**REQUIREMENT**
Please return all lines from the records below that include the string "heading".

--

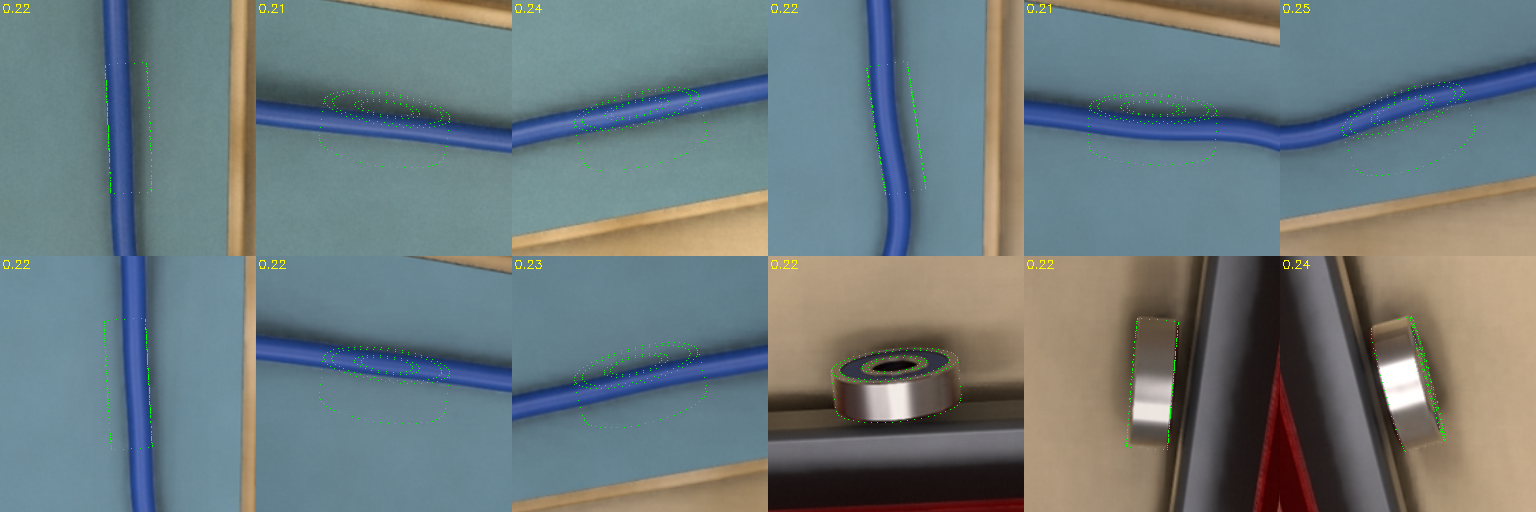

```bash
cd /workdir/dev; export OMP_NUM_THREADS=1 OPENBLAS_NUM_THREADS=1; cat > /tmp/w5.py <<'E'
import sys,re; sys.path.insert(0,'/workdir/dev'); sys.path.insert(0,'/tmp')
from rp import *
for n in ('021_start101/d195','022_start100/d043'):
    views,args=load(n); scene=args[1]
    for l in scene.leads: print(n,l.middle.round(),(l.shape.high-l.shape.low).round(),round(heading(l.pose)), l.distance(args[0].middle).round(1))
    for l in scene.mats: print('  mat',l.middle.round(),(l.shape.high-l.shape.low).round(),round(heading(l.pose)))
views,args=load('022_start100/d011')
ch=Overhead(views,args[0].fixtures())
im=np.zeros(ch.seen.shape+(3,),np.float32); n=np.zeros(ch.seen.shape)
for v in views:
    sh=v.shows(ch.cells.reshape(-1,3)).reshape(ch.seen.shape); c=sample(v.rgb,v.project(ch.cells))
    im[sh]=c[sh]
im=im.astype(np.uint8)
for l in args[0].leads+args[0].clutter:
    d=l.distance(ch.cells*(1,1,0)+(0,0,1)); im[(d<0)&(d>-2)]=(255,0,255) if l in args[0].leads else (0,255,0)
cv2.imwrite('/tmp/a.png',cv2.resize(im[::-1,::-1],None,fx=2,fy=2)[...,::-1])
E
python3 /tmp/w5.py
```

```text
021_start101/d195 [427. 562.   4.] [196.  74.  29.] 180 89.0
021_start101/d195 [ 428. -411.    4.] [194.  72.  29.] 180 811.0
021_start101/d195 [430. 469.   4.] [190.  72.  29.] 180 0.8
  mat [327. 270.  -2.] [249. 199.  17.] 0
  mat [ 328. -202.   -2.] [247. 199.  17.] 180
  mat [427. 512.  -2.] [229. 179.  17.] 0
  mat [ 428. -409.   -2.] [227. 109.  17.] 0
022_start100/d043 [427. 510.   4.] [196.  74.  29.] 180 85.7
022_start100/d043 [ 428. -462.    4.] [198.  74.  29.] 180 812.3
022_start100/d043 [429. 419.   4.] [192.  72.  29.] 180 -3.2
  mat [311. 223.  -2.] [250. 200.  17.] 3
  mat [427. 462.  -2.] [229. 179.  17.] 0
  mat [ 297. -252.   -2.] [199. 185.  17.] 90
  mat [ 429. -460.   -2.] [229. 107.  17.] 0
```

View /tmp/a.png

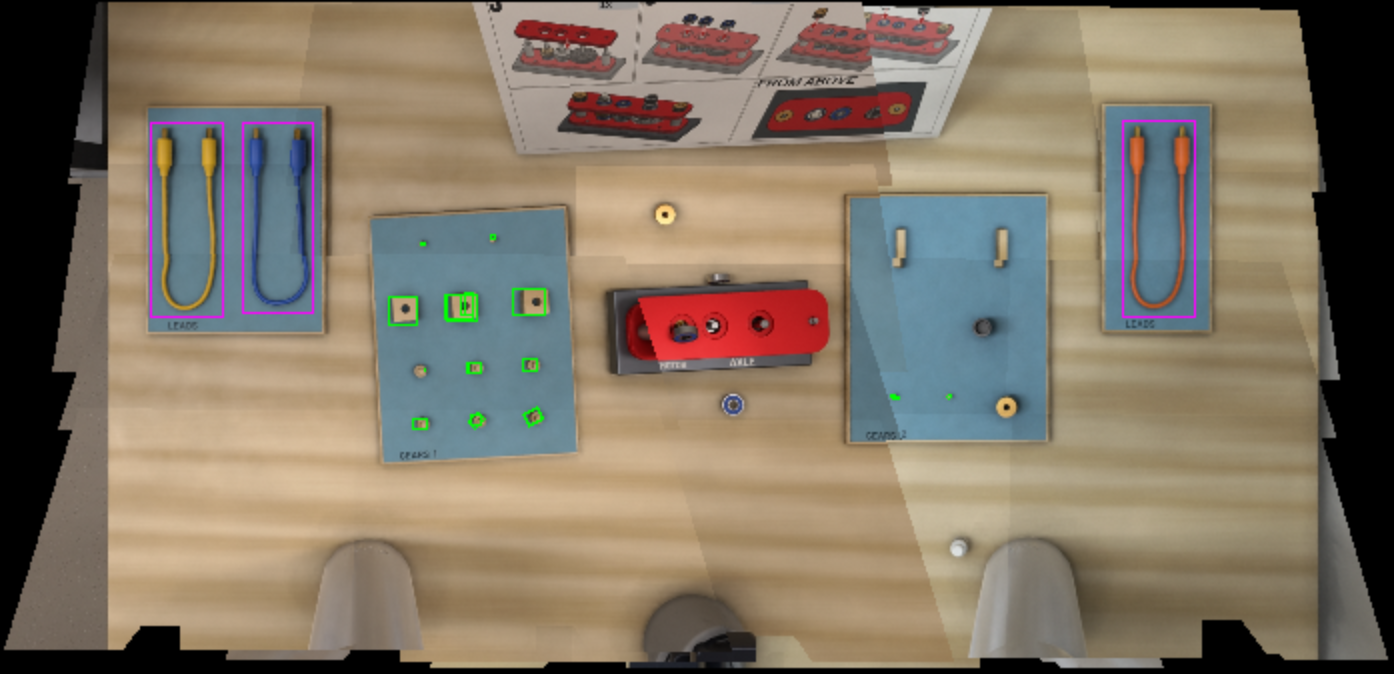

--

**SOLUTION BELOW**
    for l in scene.leads: print(n,l.middle.round(),(l.shape.high-l.shape.low).round(),round(heading(l.pose)), l.distance(args[0].middle).round(1))
    for l in scene.mats: print('  mat',l.middle.round(),(l.shape.high-l.shape.low).round(),round(heading(l.pose)))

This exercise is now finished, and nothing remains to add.